Описания Иоанна, пьющего из груди Господа, в Средние века претворились в культ Святого Сердца, рассматривавший сердце Христа как символ Его любви к человечеству и как источник, из которого верные могут впитывать благодать и мудрость. Самое известное проявление этого культа – «Вестник любящий благости Божией» монахини-бенедиктинки Гертруды Хельфтской. В произведении Гертруды описано видение, бывшее ей на Страстной неделе в 1289 году, – в нем она опустила голову на левую руку Христа, рядом с раной у Него в боку, и ощутила «любящее биение» Его сердца. В искусстве Святое Сердце принято представлять через образ безбородого юного Иоанна, склонившегося на грудь Христа. Иногда их показывают держащимися за руки, как жених и невеста, – это символ мистической брачной гармонии.[506]

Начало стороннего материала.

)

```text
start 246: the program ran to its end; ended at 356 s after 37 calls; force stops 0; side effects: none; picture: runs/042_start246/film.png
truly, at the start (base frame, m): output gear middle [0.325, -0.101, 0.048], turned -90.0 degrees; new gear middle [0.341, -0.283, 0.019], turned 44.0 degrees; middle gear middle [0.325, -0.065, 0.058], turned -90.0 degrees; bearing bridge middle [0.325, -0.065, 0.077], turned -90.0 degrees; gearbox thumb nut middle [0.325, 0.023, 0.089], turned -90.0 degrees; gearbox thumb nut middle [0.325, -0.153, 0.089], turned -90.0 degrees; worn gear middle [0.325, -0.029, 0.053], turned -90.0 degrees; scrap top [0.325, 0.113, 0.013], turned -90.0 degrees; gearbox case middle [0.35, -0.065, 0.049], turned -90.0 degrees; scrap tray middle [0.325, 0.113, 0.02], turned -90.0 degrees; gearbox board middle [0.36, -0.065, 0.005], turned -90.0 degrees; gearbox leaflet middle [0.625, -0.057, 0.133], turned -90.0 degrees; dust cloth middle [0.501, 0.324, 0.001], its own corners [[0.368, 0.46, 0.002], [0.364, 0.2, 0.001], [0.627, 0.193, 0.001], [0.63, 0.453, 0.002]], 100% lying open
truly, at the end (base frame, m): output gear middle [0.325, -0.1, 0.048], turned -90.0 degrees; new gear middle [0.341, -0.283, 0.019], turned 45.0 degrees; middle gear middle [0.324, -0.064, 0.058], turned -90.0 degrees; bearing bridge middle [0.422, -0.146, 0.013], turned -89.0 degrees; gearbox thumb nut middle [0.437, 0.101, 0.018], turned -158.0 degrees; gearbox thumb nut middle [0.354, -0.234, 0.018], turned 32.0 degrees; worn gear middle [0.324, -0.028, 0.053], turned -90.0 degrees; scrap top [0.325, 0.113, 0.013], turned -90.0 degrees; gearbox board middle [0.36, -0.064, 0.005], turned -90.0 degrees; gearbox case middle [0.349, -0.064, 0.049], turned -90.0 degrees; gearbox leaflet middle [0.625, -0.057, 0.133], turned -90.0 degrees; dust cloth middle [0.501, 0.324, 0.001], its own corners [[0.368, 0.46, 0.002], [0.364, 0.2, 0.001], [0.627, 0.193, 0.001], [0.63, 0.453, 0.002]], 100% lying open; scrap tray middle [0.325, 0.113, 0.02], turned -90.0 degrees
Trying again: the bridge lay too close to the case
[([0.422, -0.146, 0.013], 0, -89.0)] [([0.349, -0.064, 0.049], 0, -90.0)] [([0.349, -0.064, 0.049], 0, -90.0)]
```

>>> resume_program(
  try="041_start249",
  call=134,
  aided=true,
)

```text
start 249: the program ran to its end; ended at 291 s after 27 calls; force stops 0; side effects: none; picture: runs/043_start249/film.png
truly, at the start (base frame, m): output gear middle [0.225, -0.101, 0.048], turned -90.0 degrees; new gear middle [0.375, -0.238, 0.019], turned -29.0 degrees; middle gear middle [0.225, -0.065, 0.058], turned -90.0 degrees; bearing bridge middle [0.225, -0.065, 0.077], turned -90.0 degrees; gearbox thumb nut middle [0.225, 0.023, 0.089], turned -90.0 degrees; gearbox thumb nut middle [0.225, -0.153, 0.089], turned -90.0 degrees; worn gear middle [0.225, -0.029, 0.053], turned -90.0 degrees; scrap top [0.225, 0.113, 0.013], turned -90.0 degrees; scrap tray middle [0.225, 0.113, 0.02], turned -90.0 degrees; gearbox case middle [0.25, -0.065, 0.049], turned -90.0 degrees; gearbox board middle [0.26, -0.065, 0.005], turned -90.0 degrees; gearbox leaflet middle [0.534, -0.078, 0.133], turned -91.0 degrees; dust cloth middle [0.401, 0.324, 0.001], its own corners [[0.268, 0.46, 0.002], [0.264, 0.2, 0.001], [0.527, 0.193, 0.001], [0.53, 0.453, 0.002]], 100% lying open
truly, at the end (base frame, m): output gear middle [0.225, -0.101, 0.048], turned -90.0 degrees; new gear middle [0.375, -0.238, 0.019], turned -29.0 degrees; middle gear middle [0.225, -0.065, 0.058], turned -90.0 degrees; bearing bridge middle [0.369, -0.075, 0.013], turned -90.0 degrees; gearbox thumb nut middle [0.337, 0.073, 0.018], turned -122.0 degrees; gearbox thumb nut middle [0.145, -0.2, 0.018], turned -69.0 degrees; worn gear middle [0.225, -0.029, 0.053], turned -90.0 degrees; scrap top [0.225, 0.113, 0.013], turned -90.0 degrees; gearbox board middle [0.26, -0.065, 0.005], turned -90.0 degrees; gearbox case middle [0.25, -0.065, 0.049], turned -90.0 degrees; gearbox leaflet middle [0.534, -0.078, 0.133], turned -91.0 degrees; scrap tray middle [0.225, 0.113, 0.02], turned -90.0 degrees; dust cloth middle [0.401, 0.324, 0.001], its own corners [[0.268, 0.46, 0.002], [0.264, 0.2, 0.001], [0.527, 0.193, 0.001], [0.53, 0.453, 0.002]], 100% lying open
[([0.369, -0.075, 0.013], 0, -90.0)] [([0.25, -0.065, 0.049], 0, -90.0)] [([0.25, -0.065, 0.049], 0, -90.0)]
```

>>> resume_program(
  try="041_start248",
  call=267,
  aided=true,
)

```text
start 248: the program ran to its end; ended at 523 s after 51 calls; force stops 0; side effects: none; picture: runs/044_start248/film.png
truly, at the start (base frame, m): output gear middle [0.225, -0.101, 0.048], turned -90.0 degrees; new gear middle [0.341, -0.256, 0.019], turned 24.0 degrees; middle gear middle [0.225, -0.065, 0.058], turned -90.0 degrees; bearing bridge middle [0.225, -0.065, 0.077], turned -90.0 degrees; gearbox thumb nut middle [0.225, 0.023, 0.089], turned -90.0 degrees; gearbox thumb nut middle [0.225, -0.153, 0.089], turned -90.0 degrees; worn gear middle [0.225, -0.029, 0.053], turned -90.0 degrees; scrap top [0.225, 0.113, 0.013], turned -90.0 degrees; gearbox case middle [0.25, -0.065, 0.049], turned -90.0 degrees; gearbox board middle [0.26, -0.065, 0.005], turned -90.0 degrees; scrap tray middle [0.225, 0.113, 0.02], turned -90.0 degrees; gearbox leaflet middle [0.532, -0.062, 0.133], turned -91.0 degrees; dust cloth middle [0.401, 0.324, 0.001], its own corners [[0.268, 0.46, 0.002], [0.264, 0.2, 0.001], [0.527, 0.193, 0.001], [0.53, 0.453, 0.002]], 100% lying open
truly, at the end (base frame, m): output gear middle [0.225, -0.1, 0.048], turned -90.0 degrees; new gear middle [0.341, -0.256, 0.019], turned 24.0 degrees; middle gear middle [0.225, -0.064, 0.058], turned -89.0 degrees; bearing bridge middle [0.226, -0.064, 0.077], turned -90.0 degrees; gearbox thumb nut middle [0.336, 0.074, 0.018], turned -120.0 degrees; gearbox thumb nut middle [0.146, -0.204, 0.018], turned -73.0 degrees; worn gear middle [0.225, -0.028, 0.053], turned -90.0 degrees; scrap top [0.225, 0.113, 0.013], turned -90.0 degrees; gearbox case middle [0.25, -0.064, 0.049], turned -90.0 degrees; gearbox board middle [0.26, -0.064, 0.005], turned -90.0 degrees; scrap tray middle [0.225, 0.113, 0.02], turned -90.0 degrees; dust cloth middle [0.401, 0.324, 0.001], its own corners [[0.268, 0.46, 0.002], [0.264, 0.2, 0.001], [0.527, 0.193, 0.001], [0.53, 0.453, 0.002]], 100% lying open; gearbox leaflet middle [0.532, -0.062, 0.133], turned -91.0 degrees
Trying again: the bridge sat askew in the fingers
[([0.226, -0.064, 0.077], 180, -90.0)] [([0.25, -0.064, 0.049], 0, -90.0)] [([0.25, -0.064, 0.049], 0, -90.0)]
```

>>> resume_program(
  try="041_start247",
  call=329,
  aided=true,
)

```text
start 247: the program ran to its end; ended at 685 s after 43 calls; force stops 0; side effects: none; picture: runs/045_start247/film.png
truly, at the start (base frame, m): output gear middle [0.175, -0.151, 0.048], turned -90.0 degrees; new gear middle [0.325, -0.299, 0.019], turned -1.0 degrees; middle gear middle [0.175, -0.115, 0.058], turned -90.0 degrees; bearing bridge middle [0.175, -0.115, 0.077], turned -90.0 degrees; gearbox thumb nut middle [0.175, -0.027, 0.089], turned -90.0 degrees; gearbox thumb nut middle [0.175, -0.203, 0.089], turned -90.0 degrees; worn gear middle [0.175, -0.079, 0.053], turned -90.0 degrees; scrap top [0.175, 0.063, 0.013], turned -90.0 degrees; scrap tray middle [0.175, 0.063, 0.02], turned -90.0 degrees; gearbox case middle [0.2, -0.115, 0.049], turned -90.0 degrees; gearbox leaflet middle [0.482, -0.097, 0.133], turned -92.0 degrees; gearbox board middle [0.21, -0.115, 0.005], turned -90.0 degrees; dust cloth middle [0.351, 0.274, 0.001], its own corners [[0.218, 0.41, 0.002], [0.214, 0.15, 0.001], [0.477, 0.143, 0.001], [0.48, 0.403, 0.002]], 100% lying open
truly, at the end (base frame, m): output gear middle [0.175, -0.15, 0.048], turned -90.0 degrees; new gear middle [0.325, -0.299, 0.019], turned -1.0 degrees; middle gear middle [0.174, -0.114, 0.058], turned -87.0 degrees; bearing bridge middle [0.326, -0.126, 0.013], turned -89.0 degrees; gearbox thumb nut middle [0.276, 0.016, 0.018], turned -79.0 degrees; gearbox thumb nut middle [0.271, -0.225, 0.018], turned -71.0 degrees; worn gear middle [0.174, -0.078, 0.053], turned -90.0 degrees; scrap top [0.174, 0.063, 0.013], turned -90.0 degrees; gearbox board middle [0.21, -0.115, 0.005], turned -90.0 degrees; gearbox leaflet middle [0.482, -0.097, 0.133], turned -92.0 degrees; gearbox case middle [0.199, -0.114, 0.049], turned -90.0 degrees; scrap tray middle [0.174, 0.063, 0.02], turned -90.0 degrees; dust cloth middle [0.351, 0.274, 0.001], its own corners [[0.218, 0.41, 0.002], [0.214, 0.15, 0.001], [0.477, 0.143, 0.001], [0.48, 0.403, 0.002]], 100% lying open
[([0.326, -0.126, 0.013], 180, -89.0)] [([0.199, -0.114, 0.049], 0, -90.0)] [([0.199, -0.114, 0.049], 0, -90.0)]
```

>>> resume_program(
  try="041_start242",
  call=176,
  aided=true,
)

Художники эпохи Возрождения, писавшие Тайную вечерю, помнили о культе Святого Сердца, когда изображали Иисуса и Иоанна сидящими за столом в тесной близости. Многие помещали Иоанна слева от Христа склонившим голову тому на сердце. Скорее всего, влияние было и обратным, поскольку самое раннее произведение, где Иоанн показан во время Тайной вечери склонившим голову на грудь Иисусу (на бронзовой двери церкви Сан-Дзено в Вероне), появилось почти за два века до текста Гертруды.

Соответственно, брак, о котором подспудно повествует «Тайная вечеря», – это не неоглашенный союз Христа и Марии Магдалины, а многократно воспетый духовный союз Христа и Его любимого ученика. Как мы уже видели, в одном из набросков Леонардо попытался поместить спящего Иоанна Христу на грудь (также он рассматривал возможность – которую потом отринул – посадить Иуду на противоположном конце стола). В его описании того, как следует изображать Тайную вечерю, нет упоминаний о такой «раскладке», предложенный там сценарий гораздо ближе к композиции, которая в конце концов и была воплощена: «Еще один говорит на ухо другому, и тот, который его слушает, поворачивается к нему». Леонардо, которого особо занимали действие и движение, решил изобразить сцену через секунду-другую после того момента, который традиционно изображали художники: не статичную сцену с Иоанном, почивающим на груди у Христа, но момент, где Иоанн только-только очнулся ото сна и выслушивает от Петра настоятельный вопрос: «Кто это?»